A cylinder is a 3D solid formed by taking a plane curve (often a circle) and extending it in a direction so that every point of the curve traces a parallel line segment. When the base curve is a circle, we get a circular cylinder. In everyday problems, cylinders model pipes, cans, barrels, tanks, and drilled holes. Two measurements dominate: the radius \(r\) of the circular base and the height of the solid.

A common source of confusion is that “height” can mean different things depending on whether the cylinder is upright or tilted. In geometry, the perpendicular height \(h\) is the distance between the two base planes measured along a line perpendicular to those planes. This is the height that controls the volume, because it tells you how far the cross-sectional area is “stacked” in a perpendicular direction.

Right cylinder formulas

A right cylinder is one where the side segments (generators) are perpendicular to the base. In this case, the generator length equals the perpendicular height \(h\). The base area is \[ \begin{aligned} A_b = \pi r^2. \end{aligned} \] The volume is base area times perpendicular height: \[ \begin{aligned} V = A_b\,h = \pi r^2 h. \end{aligned} \]

The cylinder’s curved side is called the lateral surface. If you “unwrap” the lateral surface of a right cylinder, it becomes a rectangle whose width is the circumference of the base \(2\pi r\) and whose height is \(h\). Therefore, \[ \begin{aligned} A_L = (2\pi r)\,h. \end{aligned} \] The total surface area adds the two circular bases: \[ \begin{aligned} A_T = A_L + 2A_b = 2\pi r h + 2\pi r^2. \end{aligned} \] (Equivalently, if you use diameter \(d=2r\), the lateral area can be written as \(A_L=\pi d h\).)

Oblique (inclined) cylinders: what changes and what stays the same?

An oblique cylinder (also called an inclined cylinder) is tilted: the generators are no longer perpendicular to the bases. Two different lengths become important:

The perpendicular height \(h\): distance between the base planes measured perpendicularly. This controls the volume.
The slant height (generator length) \(h_{\text{slant}}\): the length of a side segment connecting corresponding points on the two bases. This influences the lateral area.

The key fact is that the volume does not change if the base radius \(r\) and the perpendicular height \(h\) stay the same. This is an instance of Cavalieri’s principle: solids with equal heights and equal cross-sectional areas at every level have the same volume. For a circular cylinder, every slice parallel to the base is a circle of area \(\pi r^2\), so \[ \begin{aligned} V = \pi r^2 h \end{aligned} \] remains valid for both right and oblique cylinders (as long as \(h\) is the perpendicular height).

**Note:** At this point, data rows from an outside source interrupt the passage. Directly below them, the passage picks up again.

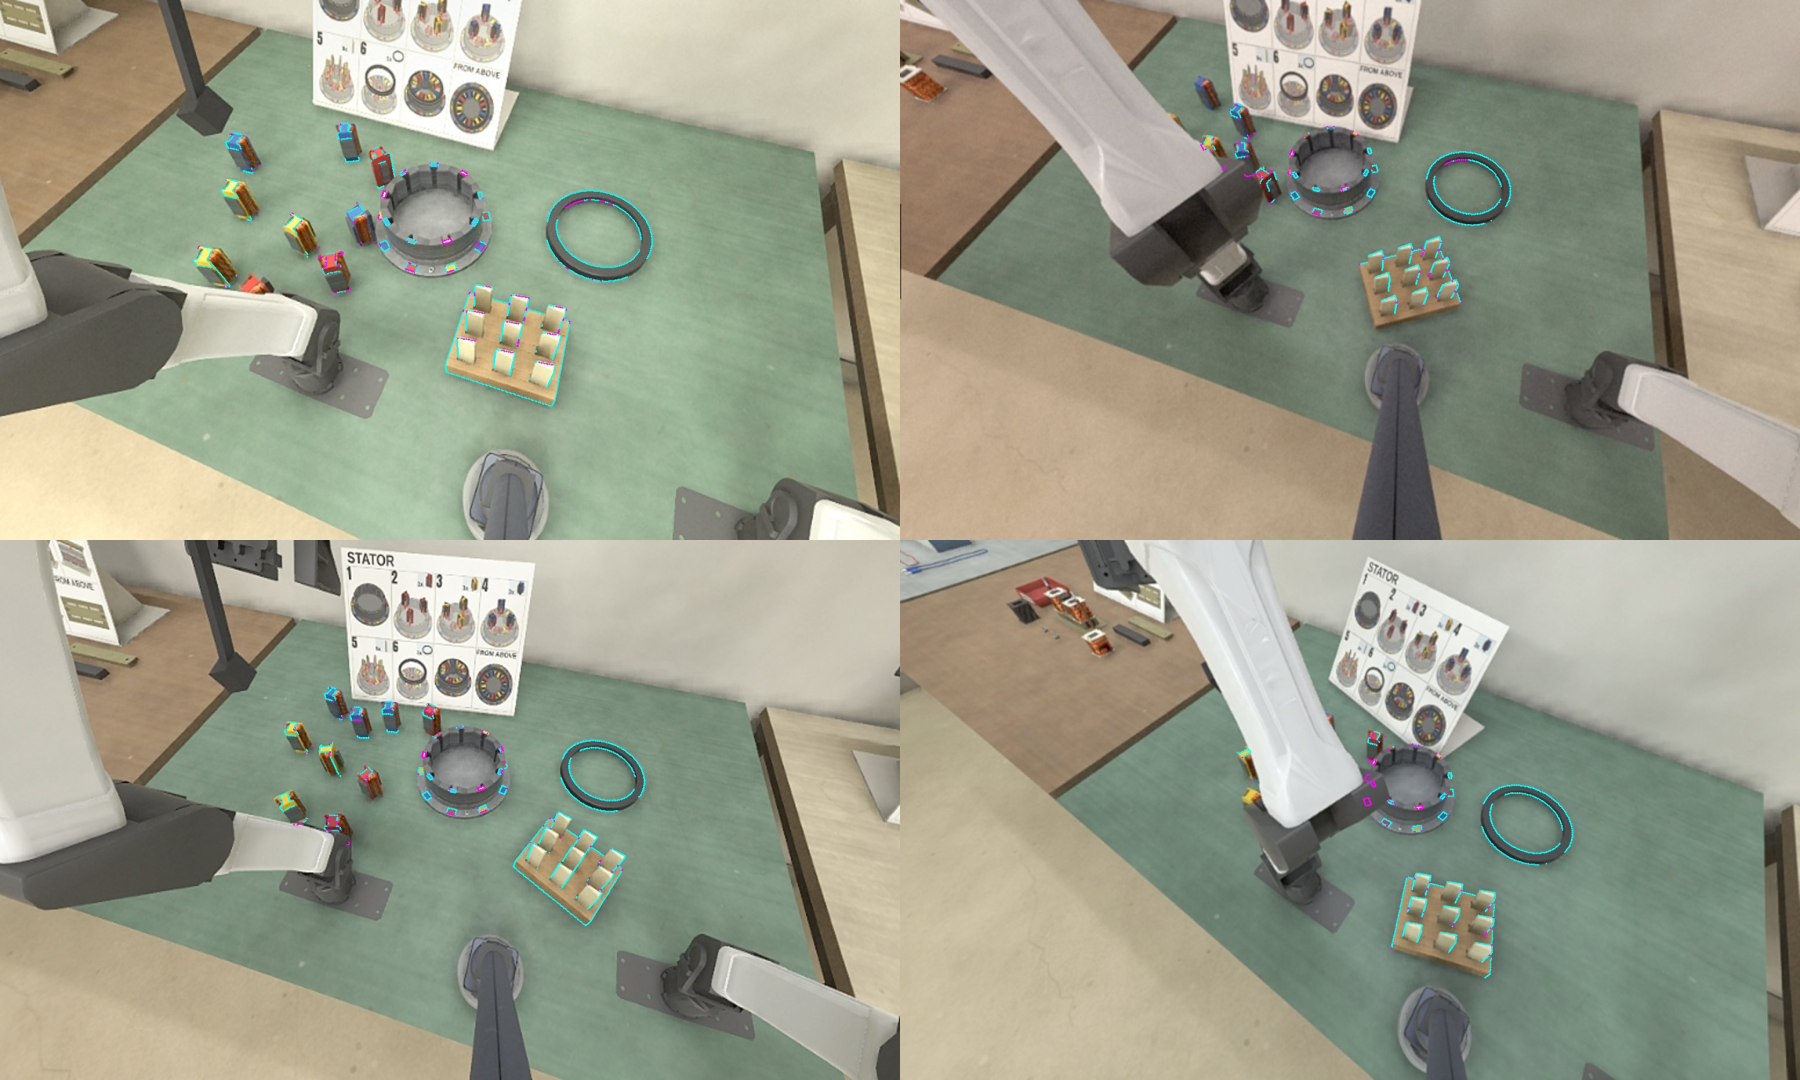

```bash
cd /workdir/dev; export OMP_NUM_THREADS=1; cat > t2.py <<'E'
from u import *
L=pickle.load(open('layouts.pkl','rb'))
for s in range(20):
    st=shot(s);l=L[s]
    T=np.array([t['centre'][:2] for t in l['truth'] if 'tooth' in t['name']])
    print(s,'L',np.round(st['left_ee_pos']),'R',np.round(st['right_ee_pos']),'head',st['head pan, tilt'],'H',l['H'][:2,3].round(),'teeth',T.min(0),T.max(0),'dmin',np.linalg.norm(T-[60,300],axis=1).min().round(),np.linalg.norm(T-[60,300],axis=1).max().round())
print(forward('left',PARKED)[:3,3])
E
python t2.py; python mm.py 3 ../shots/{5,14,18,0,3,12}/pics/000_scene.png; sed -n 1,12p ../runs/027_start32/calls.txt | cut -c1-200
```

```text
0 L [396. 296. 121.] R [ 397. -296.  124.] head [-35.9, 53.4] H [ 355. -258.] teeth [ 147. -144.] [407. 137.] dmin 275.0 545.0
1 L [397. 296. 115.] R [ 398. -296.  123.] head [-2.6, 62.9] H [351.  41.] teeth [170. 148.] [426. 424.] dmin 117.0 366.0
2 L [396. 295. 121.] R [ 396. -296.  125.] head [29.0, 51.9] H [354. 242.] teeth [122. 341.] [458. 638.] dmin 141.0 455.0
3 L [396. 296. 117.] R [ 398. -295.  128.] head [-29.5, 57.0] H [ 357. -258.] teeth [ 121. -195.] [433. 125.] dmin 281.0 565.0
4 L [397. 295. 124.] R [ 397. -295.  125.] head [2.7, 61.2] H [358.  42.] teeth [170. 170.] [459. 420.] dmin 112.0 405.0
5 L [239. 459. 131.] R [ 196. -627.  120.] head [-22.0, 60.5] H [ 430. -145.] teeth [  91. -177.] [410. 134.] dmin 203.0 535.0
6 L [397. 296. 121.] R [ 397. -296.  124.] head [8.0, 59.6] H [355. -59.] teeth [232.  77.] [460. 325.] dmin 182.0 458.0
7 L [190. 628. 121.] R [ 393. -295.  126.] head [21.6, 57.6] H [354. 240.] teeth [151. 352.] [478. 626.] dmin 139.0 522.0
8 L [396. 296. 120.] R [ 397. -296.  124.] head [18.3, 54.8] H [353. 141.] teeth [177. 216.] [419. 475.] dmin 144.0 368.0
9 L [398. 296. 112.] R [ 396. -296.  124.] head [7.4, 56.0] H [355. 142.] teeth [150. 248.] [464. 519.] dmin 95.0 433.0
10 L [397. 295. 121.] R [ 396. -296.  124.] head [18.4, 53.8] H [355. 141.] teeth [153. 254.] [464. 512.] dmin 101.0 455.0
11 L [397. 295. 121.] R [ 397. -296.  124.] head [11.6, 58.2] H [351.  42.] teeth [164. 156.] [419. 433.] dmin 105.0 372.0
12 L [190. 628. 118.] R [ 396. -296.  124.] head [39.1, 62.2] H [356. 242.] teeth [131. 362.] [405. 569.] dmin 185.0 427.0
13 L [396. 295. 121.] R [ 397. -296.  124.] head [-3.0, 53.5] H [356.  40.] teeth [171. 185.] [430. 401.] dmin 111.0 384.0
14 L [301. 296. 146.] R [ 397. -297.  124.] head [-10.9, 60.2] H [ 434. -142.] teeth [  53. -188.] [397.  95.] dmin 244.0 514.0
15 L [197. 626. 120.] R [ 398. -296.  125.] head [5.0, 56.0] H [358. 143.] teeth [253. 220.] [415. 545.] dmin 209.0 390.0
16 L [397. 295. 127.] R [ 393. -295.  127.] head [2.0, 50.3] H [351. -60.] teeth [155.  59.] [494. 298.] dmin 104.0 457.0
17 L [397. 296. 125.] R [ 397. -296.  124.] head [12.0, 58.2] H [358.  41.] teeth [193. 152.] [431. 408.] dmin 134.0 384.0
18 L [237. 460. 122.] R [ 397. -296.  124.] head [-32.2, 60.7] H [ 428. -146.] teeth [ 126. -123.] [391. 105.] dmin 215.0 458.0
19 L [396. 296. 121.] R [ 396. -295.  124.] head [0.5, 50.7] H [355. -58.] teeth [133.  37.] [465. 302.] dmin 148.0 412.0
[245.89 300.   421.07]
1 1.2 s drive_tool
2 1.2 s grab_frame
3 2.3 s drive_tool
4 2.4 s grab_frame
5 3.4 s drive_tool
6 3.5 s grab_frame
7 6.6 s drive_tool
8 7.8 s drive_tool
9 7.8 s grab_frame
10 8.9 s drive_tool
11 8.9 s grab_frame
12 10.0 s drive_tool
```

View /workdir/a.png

The lateral area changes because the side surface becomes “stretched.” For an oblique circular cylinder with parallel generators, the lateral area is still the base perimeter times the generator length: \[ \begin{aligned} A_L = (2\pi r)\,h_{\text{slant}}. \end{aligned} \] If you describe the tilt using a horizontal offset \(d\) between the centers of the two bases, then a typical generator forms a right triangle with legs \(h\) and \(d\). That gives the relationship \[ \begin{aligned} h_{\text{slant}} = \sqrt{h^2 + d^2}. \end{aligned} \] The total surface area is then \[ \begin{aligned} A_T = A_L + 2\pi r^2. \end{aligned} \]

Practical interpretation: volume is about “how much material fits” and depends on the perpendicular stacking height \(h\). Lateral area is about the length of the side surface you would paint or wrap, and depends on the slant height \(h_{\text{slant}}\).

Frequently Asked Questions

What is the volume formula for a cylinder?

V = πr^2h, where r is the base radius and h is the perpendicular height (the distance between the parallel base planes).

Do right and oblique cylinders have the same volume?

Yes, if they have the same base radius and the same perpendicular height. The tilt does not change volume because volume depends only on base area and perpendicular height.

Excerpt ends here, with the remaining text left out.